Presents the Friday Keck Center Teleconference*
Just how does a single protein recognize all those drugs? Insights into bacterial multidrug resistance
Dick Brennan, Ph.D.,
Professor of Biochemistry and Molecular Biology
University of Texas M.D. Anderson Cancer Center
4:00 pm Friday
Nov. 2nd , 2007
(Refreshments at 3:45)
5.521 Levin Hall
Abstract: Bacterial multidrug resistance (mdr) is an emerging threat to human health. Mdr can arise through one or more mechanisms. One, which is common to all domains of life, is the efflux of chemically and structurally dissimilar drugs by multidrug efflux transporters. How these multidrug efflux pumps recognize such different compounds is unknown, in great part due to the lack of high resolution structural data. Fortunately, many of the genes of these transporters are regulated by drug sensing transcription repressors or activators. Like the pumps they regulate, these transcription regulators are able to bind myriad structurally and chemically dissimilar drugs, nearly all of which are substrates for the efflux transporters that they regulate.
In order to understand the structural basis of multidrug binding and recognition, we have determined the structures of several multidrug binding transcription regulators, including QacR and BmrR. QacR is a repressor that controls the transcription of the Staphylococcus aureus qacA gene, which encodes a multidrug efflux transporter that pumps out quaternary ammonium compounds (qacs). The substrates of the pump are monovalent and bivalent cationic aromatic/aliphatic disinfectants, antibiotics and antiseptics. When the QacA pump is overwhelmed, its substrates enter the cytoplasm whereby they bind to QacR and act as inducers, thereby derepressing the qacA gene and ultimately leading to more copies of the efflux pump. The structural mechanism of such “polyspecificity” that QacR utilizes to recognize these chemically and structurally dissimilar inducers will be described. Briefly, the multidrug binding pocket can be described as a larger pocket composed of several “minipockets”.

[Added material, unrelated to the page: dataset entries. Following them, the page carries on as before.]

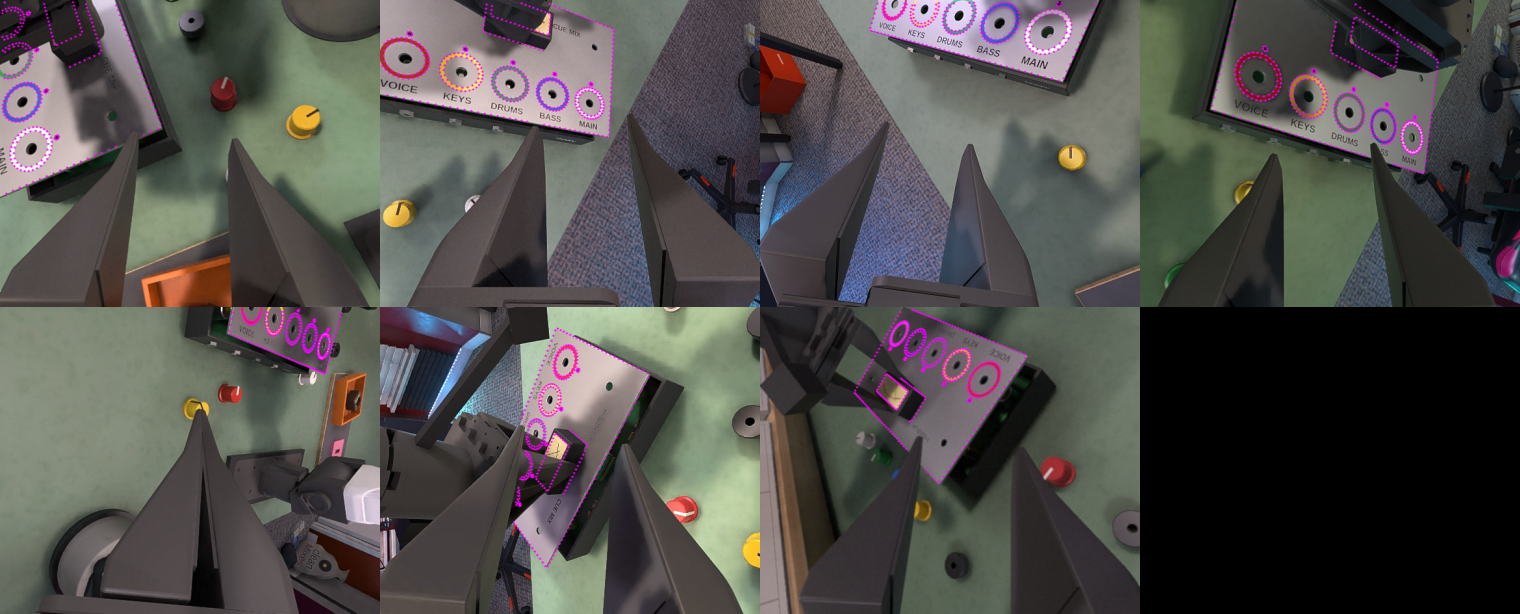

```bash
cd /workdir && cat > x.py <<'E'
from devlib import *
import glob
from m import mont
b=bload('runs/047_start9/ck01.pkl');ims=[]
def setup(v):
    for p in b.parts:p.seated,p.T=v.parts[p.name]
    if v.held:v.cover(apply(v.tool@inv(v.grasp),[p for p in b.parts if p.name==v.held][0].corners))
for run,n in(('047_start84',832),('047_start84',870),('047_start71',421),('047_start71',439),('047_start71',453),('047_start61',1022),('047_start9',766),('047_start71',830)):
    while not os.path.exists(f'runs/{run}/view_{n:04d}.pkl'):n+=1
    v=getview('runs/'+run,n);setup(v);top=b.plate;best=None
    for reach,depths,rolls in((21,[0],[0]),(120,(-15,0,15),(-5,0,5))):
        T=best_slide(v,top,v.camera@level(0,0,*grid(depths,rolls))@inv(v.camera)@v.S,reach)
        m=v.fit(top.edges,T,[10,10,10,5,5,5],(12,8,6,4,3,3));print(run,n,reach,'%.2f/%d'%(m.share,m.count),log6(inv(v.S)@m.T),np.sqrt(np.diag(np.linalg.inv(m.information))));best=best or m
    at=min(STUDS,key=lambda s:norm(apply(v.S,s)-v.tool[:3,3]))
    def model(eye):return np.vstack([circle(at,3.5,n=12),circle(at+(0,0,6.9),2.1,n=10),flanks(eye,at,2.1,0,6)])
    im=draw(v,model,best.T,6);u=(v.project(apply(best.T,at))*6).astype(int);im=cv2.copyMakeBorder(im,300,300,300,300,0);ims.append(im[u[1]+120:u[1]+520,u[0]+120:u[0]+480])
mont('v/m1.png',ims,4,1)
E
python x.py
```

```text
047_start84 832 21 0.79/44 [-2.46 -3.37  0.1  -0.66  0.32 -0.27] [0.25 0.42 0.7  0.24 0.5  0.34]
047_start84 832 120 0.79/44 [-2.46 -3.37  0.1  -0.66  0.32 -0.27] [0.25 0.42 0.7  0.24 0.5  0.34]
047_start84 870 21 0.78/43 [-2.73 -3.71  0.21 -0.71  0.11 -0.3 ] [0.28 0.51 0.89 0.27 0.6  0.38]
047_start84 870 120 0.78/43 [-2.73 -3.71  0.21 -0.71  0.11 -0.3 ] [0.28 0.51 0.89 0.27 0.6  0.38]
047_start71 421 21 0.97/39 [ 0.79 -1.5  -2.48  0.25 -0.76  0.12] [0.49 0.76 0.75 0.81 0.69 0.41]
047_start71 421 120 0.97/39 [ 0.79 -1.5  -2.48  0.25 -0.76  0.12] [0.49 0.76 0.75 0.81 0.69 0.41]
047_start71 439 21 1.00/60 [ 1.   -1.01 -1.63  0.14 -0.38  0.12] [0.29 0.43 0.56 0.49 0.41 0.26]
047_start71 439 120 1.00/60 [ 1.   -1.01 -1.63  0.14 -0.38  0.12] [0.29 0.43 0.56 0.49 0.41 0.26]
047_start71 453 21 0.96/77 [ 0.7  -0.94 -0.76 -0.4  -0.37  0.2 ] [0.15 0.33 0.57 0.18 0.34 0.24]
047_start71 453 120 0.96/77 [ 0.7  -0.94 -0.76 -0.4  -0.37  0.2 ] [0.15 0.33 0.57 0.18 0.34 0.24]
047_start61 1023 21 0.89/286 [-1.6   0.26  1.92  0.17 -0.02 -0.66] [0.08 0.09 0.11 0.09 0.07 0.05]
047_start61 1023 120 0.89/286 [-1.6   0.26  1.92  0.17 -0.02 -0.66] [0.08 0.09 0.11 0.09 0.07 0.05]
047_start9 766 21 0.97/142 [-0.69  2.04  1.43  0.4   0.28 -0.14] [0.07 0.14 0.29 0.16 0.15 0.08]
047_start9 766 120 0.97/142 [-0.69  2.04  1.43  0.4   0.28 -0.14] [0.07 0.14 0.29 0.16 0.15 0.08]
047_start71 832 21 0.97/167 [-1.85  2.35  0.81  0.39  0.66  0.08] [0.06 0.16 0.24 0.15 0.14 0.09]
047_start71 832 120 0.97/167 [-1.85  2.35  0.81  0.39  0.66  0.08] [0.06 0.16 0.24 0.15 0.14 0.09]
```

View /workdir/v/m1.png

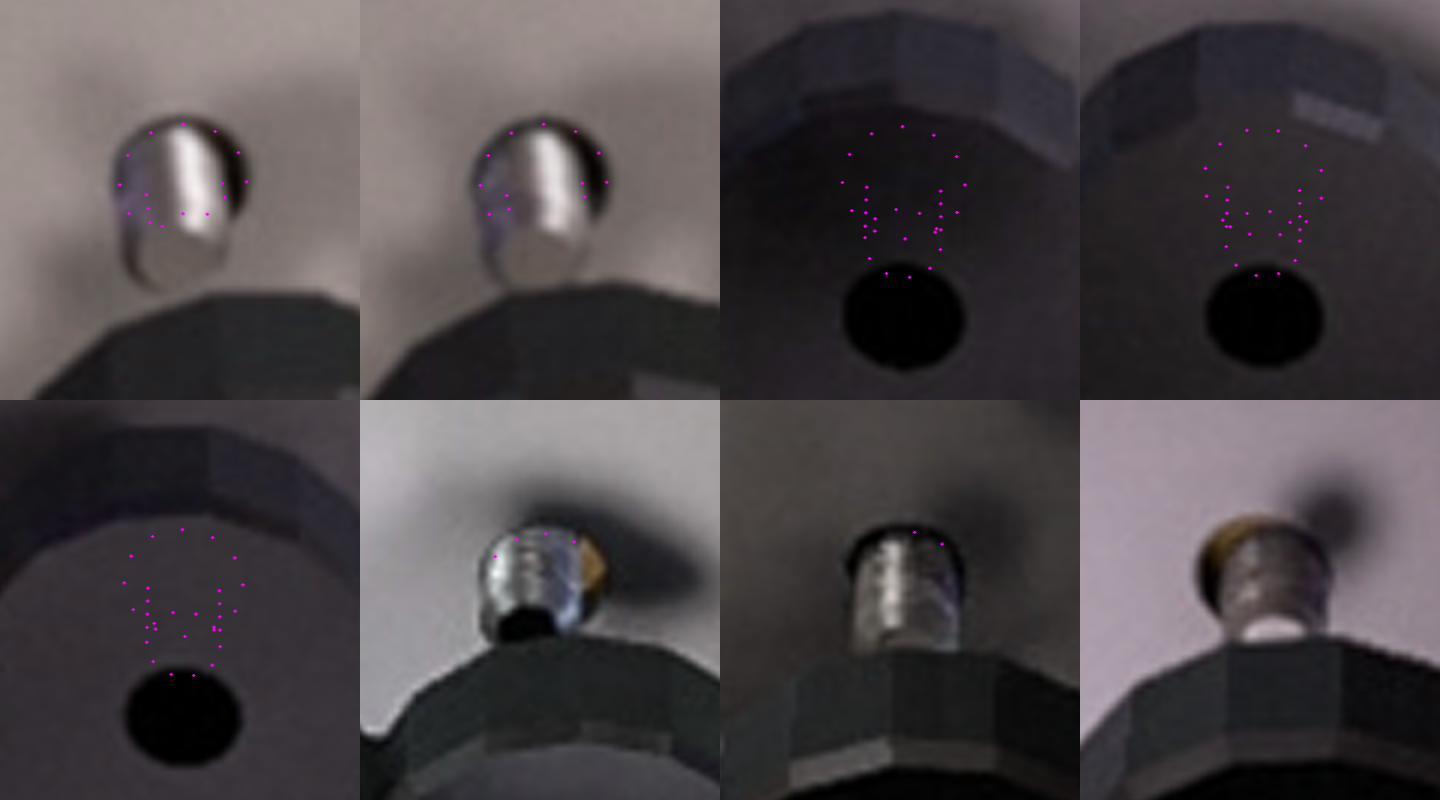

As might be anticipated, the multidrug binding pocket is lined with negatively charged residues, which play some role in neutralization of the cationic drug. However, that role is not as cardinal as might be expected. What is clear is the abundance of aromatic residues in the binding pocket and their role in drug binding will be described. Moreover, the multidrug binding mechanism of QacR will be compared and contrasted with that of BmrR, an activator of the bmr gene, which encodes a multidrug efflux transporter in Bacillus subtilis. Unlike QacR, BmrR appears to be more limited in the class of drugs that it binds, i.e., BmrR binds only aromatic/aliphatic monovalent cations. Regardless of the differences between QacR and BmrR and between QacR and other multi xenobiotic binding transcription factors, for which structural data are available, similar structural and chemical principles are employed by each of these multidrug binding proteins and will be described.